Grab Aug 19, 2021

Preventing Pipeline Calls from Crashing Redis Clusters

Article Summary

Grab lost 95% of ride bookings for a full minute when a single Redis slave node failed. Their highly available cluster with multiple replicas somehow became a single point of failure.

Grab's engineering team dissects a production outage in Apollo, their critical driver state machine service. The post-mortem reveals how Redis Cluster pipelining and the Go-Redis client created an unexpected vulnerability despite redundant infrastructure.

Key Takeaways

Critical Insight

A seemingly resilient Redis Cluster became brittle because pipeline error handling and client-side state refresh delays turned one slave failure into a cascading system outage.
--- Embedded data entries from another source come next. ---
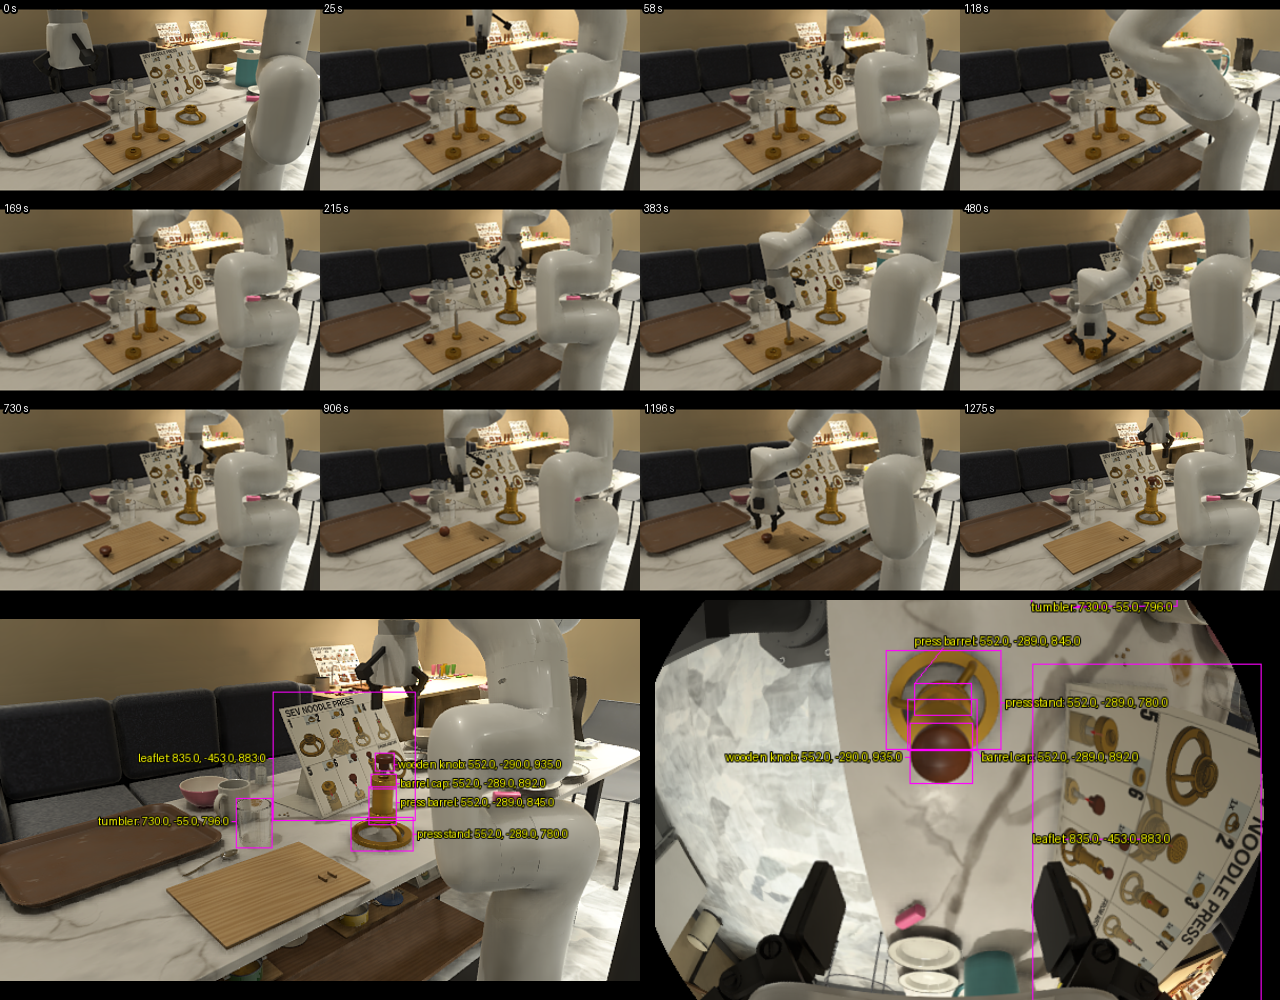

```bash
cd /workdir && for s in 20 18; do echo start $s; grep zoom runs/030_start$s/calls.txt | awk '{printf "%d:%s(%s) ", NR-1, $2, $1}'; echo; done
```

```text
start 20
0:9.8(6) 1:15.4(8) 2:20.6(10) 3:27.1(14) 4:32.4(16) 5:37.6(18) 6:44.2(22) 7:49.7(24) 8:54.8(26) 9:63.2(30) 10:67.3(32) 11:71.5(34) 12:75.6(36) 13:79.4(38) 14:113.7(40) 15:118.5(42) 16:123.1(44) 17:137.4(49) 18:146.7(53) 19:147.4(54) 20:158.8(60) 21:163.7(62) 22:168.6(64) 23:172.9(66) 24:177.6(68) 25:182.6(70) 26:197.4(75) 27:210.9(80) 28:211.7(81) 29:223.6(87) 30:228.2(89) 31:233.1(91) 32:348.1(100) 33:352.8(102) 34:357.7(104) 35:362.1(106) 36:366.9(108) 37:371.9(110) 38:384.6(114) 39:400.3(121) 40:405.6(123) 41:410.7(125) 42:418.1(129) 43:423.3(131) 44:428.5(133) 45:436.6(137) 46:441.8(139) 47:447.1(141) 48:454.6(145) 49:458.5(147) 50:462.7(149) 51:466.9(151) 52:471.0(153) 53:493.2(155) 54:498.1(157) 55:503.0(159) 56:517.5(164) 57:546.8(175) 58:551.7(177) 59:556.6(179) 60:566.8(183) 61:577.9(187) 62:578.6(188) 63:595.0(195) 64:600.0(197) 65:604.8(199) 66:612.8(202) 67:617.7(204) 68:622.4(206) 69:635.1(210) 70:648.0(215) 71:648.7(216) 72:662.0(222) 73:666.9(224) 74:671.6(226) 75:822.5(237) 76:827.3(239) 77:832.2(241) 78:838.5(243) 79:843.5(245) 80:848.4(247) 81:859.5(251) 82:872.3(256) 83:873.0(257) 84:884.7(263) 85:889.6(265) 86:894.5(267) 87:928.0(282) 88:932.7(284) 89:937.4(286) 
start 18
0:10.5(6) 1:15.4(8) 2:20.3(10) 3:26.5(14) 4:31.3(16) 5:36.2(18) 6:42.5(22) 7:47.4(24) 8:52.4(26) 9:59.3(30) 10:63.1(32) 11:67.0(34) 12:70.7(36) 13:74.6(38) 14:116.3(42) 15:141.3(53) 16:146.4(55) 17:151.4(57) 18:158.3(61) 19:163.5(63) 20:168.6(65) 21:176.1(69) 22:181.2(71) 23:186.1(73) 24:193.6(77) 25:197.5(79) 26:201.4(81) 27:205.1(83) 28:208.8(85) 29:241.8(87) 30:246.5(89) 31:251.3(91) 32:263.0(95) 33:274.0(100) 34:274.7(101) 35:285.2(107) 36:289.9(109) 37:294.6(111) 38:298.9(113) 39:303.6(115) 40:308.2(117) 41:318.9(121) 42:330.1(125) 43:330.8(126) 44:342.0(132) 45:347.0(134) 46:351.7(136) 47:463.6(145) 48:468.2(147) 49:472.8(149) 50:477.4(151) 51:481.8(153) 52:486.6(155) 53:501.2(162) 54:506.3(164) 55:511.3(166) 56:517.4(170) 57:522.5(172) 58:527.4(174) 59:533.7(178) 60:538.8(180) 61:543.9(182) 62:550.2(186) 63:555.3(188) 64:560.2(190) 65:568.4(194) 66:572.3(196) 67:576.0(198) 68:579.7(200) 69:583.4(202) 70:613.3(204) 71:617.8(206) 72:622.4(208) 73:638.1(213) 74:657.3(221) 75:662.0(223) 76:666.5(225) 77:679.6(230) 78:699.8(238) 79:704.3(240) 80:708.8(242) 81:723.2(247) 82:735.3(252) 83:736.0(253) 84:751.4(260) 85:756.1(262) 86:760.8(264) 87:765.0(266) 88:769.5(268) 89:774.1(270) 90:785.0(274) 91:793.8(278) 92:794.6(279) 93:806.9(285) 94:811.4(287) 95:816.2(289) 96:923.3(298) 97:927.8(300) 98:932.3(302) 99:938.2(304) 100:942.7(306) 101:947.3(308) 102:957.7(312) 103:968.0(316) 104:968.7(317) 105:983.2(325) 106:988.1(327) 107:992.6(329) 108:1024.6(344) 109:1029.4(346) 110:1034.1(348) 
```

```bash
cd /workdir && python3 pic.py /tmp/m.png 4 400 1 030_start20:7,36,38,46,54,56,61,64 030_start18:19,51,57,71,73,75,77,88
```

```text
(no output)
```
The fix involves a counterintuitive configuration change that actually increases load on master nodes but prevents total failures.

About This Article

Problem

Apollo's pipeline implementation in Go-Redis sent each HMGET command to a specific node. When any slave node went down, the entire batch failed, even though the Redis Cluster kept running with 3 shards and 2 slaves per shard.

Solution

Grab's engineering team set up a separate Redis Cluster client with RouteByLatency enabled for pipelining. It routes reads through master nodes when slave latency goes above 1ms, so queries keep working as long as the majority partition stays up.

Impact

Grab added per-query error checking in pipeline responses instead of failing the whole batch on any error. This let them isolate failures to individual commands and stop the 95% failure rate that happened during single node outages.